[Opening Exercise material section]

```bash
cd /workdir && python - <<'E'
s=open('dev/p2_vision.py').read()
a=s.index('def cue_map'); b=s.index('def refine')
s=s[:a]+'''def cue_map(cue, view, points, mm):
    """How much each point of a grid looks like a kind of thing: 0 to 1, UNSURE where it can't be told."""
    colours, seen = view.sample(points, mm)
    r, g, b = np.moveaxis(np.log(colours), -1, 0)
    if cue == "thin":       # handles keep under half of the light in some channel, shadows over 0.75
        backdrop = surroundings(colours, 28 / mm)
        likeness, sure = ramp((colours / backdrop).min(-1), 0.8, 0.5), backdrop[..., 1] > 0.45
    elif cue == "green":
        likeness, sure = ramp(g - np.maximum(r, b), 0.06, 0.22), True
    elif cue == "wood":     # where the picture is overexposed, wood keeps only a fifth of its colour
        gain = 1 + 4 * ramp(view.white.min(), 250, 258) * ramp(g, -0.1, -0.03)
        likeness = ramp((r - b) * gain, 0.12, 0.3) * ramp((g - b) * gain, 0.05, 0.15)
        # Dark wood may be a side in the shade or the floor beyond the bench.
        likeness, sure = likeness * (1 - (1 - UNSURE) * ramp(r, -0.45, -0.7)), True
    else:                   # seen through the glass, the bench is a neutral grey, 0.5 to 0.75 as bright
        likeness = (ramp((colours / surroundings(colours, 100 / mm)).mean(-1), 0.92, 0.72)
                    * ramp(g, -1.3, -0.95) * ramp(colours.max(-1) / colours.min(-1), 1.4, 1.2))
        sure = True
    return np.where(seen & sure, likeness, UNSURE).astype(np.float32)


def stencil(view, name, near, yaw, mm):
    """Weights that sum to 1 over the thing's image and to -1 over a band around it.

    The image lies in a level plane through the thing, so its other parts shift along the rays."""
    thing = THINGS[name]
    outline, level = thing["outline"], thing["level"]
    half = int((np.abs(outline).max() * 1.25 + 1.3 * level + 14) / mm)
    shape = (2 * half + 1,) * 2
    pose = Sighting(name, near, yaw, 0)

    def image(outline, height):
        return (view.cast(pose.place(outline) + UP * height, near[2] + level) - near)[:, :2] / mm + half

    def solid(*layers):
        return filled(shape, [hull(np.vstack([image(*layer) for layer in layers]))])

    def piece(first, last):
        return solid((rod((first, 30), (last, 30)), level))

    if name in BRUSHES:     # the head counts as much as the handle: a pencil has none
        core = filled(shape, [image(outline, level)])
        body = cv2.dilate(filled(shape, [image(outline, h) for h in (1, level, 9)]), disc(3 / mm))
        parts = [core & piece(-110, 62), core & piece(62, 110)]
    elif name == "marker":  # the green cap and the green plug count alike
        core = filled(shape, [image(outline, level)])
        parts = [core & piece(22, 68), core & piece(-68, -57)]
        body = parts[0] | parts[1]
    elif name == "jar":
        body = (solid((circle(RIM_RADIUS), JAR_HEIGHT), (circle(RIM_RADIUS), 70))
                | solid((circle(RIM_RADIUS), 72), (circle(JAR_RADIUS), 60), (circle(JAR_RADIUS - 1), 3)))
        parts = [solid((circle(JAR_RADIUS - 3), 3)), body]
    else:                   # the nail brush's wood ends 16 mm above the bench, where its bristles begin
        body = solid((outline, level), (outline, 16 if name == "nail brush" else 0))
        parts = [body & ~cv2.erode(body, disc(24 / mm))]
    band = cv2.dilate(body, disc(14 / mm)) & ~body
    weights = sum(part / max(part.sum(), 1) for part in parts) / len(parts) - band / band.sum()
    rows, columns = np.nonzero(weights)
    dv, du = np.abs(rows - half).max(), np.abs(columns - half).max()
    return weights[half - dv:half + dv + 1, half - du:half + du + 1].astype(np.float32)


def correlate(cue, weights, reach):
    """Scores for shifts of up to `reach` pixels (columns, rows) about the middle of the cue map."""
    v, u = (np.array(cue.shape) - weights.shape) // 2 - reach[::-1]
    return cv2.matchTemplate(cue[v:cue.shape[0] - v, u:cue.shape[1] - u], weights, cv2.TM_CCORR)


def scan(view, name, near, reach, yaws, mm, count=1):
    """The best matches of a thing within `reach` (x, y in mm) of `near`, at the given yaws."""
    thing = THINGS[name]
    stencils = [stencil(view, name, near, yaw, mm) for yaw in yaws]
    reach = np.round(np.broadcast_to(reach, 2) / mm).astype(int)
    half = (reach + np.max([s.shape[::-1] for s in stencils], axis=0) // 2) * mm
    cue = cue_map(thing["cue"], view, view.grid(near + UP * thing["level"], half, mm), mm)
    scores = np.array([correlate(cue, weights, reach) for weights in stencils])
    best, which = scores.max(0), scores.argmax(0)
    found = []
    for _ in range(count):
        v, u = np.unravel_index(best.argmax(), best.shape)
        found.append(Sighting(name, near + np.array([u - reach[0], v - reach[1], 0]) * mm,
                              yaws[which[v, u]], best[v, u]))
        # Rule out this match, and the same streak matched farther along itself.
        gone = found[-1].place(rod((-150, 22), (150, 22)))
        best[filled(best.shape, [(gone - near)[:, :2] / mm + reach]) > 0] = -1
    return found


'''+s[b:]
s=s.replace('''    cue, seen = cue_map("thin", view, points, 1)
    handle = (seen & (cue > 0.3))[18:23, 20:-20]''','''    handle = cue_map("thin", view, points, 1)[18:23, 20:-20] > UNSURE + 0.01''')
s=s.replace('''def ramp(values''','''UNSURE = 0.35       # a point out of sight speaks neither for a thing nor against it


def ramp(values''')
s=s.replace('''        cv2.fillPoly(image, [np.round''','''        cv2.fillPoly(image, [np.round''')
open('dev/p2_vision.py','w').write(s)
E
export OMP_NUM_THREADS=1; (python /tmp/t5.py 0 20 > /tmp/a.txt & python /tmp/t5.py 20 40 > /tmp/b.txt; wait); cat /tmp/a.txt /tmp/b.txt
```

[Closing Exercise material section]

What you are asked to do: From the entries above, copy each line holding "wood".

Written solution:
    elif cue == "wood":     # where the picture is overexposed, wood keeps only a fifth of its colour
        # Dark wood may be a side in the shade or the floor beyond the bench.
    else:                   # the nail brush's wood ends 16 mm above the bench, where its bristles begin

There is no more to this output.